During the next few hours stay where you are. Your first urge will be to go out and search for your child, but you need to stay in one place so that police, searchers, your child or anyone else with
information can easily contact you. If you haven’t already done so, contact family members, friends and neighbors to help with the search. If you are away from home when your child disappears, ask someone to bring photos of your child to where you are. If at all possible, make sure someone is at your home to receive phone calls.
5. CONTACT A MISSING CHILDREN’S ORGANIZATION.
Call Missing Children Minnesota or the missing children’s organization nearest to you to register your missing child. Most missing children’s organizations can help with poster preparation, contacting the media,
logistics, emotional support, etc. A list of all the nationally recognized missing children’s organizations can be obtained from the Association of Missing and Expolited Children’s Organizations (AMECO) at www.amecoinc.org or by calling 1-877-AMECO-20. You should also register your child with the National Center for Missing and Exploited Children at 1-800-THE-LOST.
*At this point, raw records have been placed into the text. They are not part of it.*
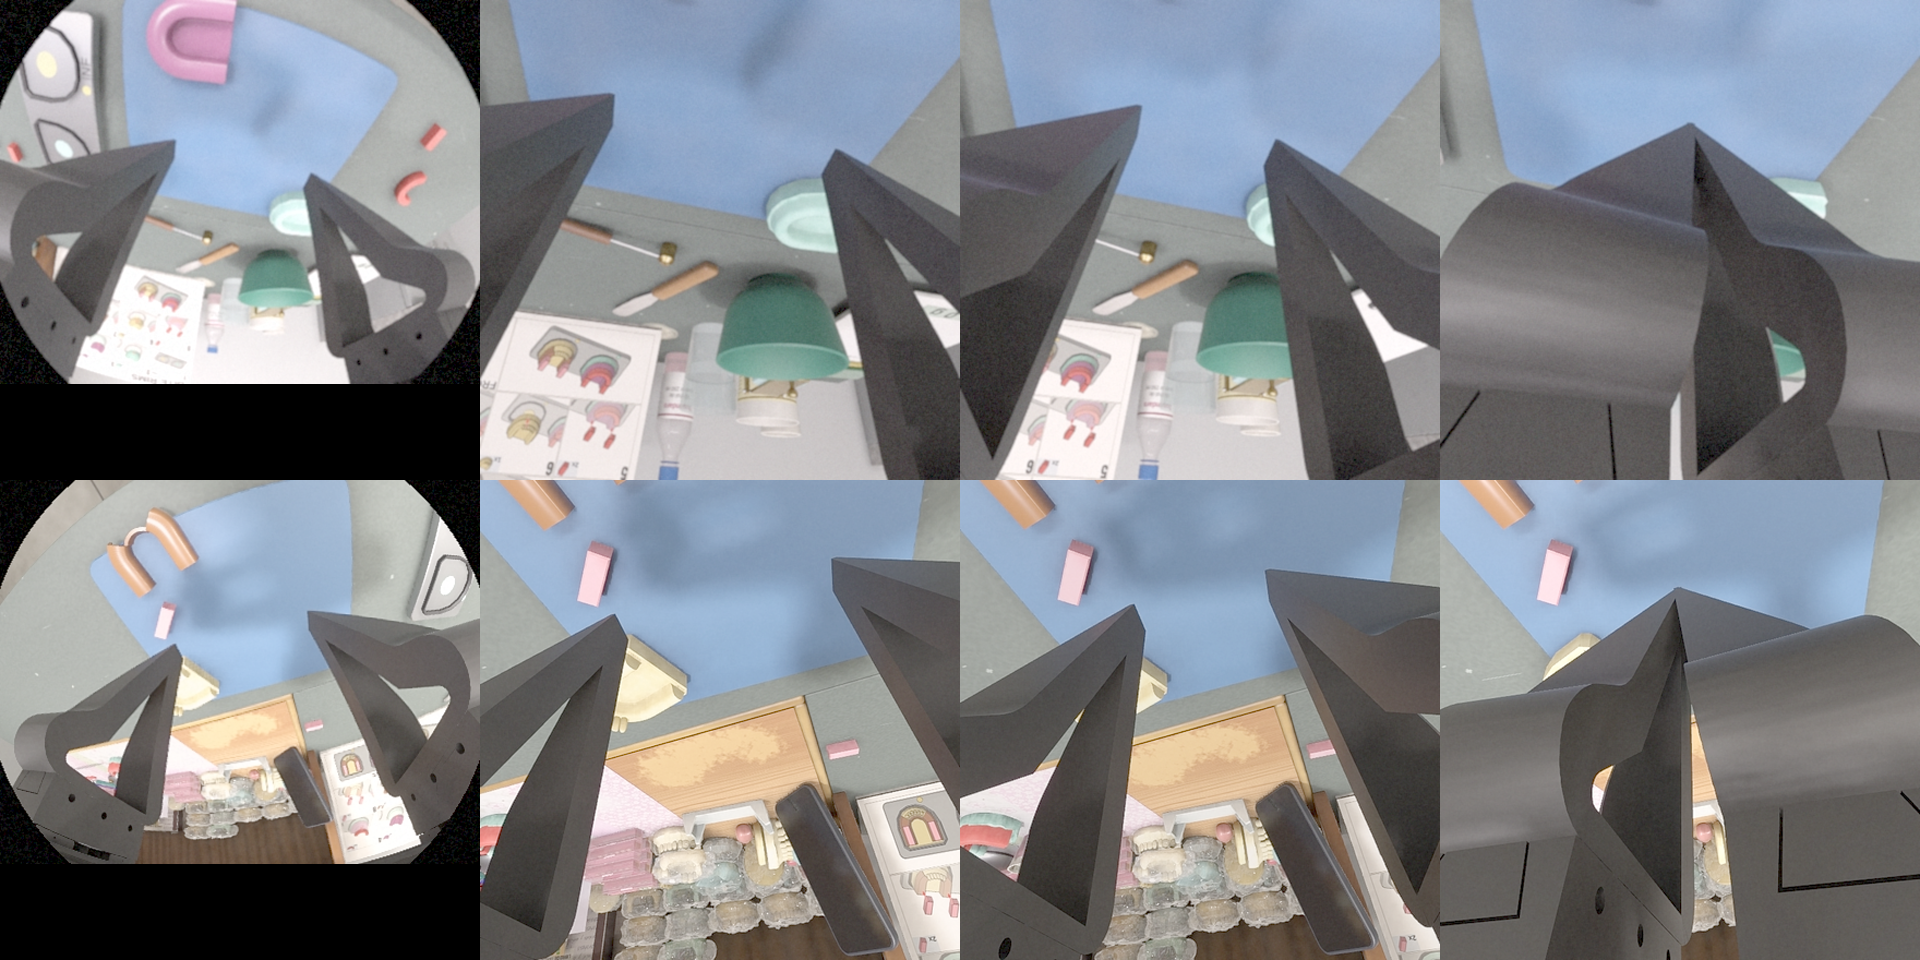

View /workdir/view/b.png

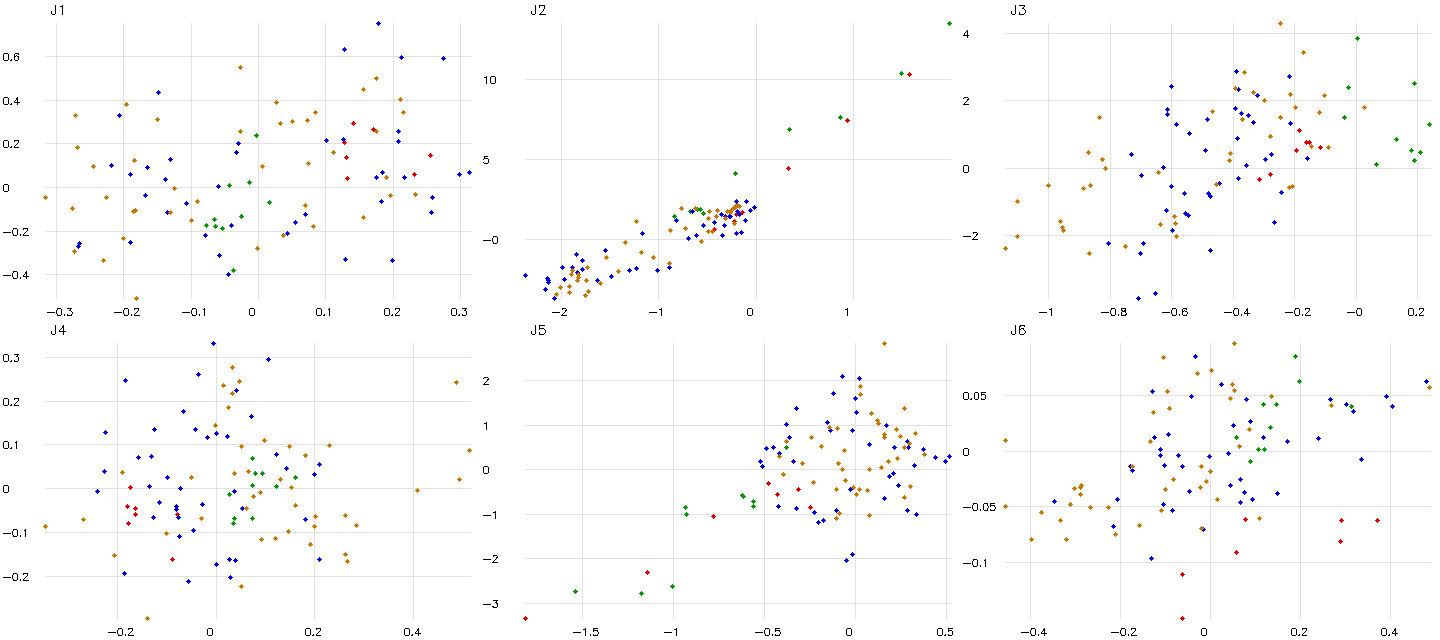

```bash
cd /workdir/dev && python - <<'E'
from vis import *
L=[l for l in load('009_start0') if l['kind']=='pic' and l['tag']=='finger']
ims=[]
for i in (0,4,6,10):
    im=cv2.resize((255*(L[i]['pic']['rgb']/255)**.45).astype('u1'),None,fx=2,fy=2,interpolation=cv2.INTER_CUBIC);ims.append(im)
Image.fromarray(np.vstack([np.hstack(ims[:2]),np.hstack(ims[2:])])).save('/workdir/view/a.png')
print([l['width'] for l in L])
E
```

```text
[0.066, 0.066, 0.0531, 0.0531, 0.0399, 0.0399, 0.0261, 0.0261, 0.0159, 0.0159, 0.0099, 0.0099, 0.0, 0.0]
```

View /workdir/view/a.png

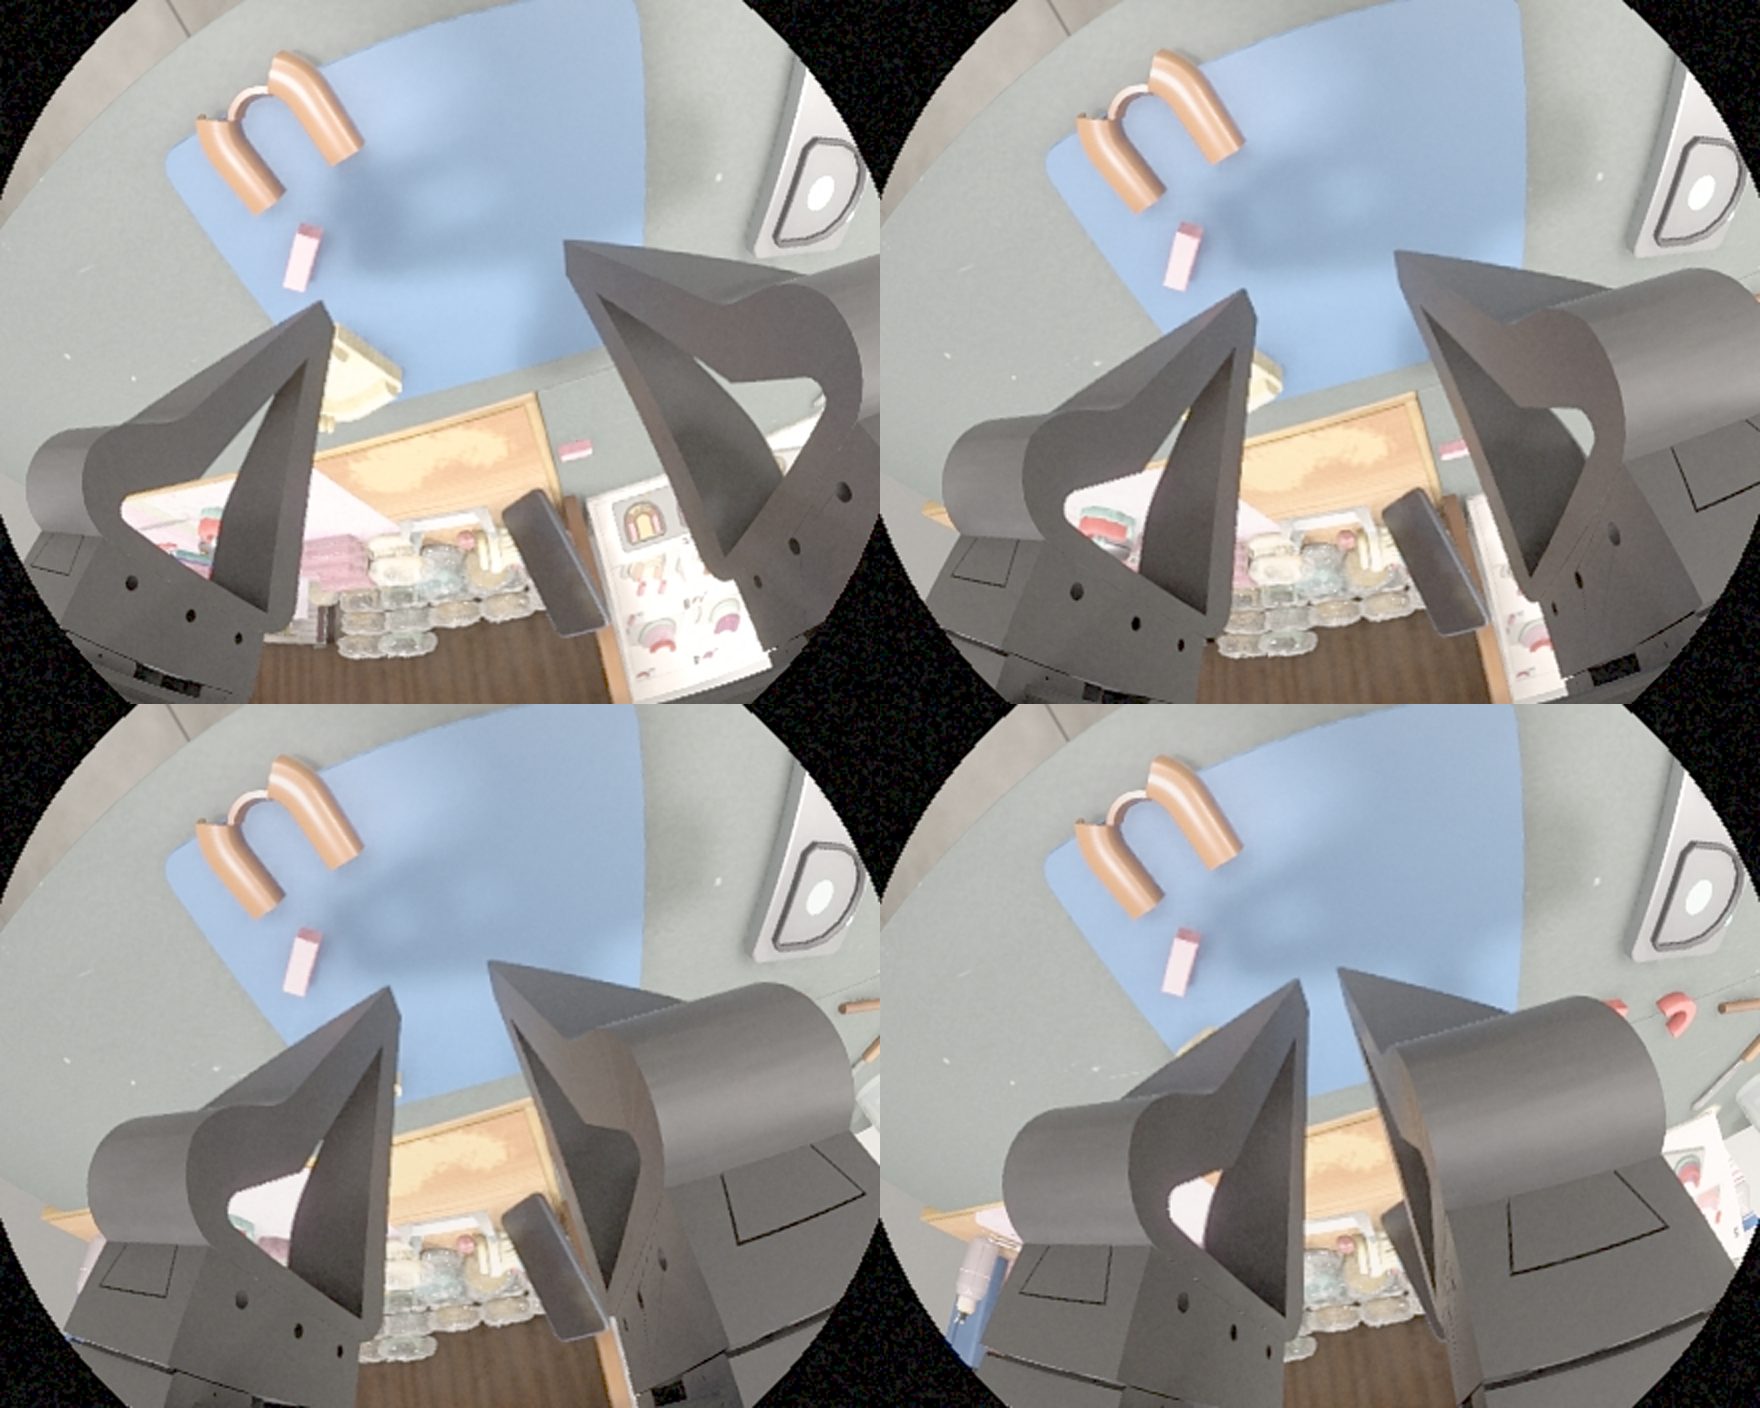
Also, call the missing persons clearinghouse – most states have one. Your local police agency should be able to provide you with the number. In Minnesota, the Missing Person’s Clearinghouse is part of the Bureau of Criminal Apprehension (BCA) and may be contacted at (651) 793-7000.
6. KEEP EVERYONE UP TO DATE.
Over the next few days, stay in touch with police and Missing Children Minnesota to keep everyone updated on the situation. Make sure you take notes about what is happening and what the police tell
you don’t try to rely on your memory when you are in a crisis. Also make sure that someone is home to answer the phone when you’re not there or use call forwarding to transfer calls to another number (a cell phone, relative’s home, etc.)
7. MAKE GOOD USE OF HELPING HANDS.
Ask someone to help you contact family members, friends, church and community groups for help and support. Many people will offer to help and will want to be involved. They can assist with
distributing posters, running errands, preparing meals, etc. Make sure the volunteers who will be in your home are people you feel comfortable with. It’s also important for you to get as much rest as possible volunteers can take over for you from time to time so that you can take care of yourself.
8. UNTIL YOUR CHILD IS FOUND:
Distribute posters and keep in touch with police and Missing Children Minnesota (and any other agencies that you have contacted) on a regular basis. Over the long term when you need to be away from the house, make sure that you have an voicemail or an answering machine. At the beginning of the message state that “This residence will accept collect calls.” This way, if your child (or someone who knows about your child) is at a distance and tries to call collect, the operator will leave the circuit open so that he or she can leave a message. You may need to get counseling to help you and your family through the difficult times. Make plans for when your child is found.
WHEN YOUR CHILD IS FOUND:
Call police and missing children’s agencies to close your child’s case. Take the posters down. Follow through with the plans you made for what to do when your child comes home. Be prepared for a missing child emergency! Put together an ID folder for your child. Establish a plan for your family in case you become separated at a store or an event away from home. Teach your children (and periodically review with them) how to respond to threatening situations. For more information about keeping kids safe, contact Missing Children Minnesota.
A NOTE ABOUT PARENTAL ABDUCTION:
If an estranged or former spouse or domestic partner abducts your child/ren, CALL THE POLICE! Tell them that you believe s/he is in violation of Minnesota state statute 609.26 (most states have a similar statute parental kidnapping is a felony in all 50 states!) Many law enforcement officers are unfamiliar with this law so don’t be reluctant to mention it to them. Under Minnesota law, it is a crime for a parent to take a child, even is s/he has joint custody, or if custody has not yet been determined.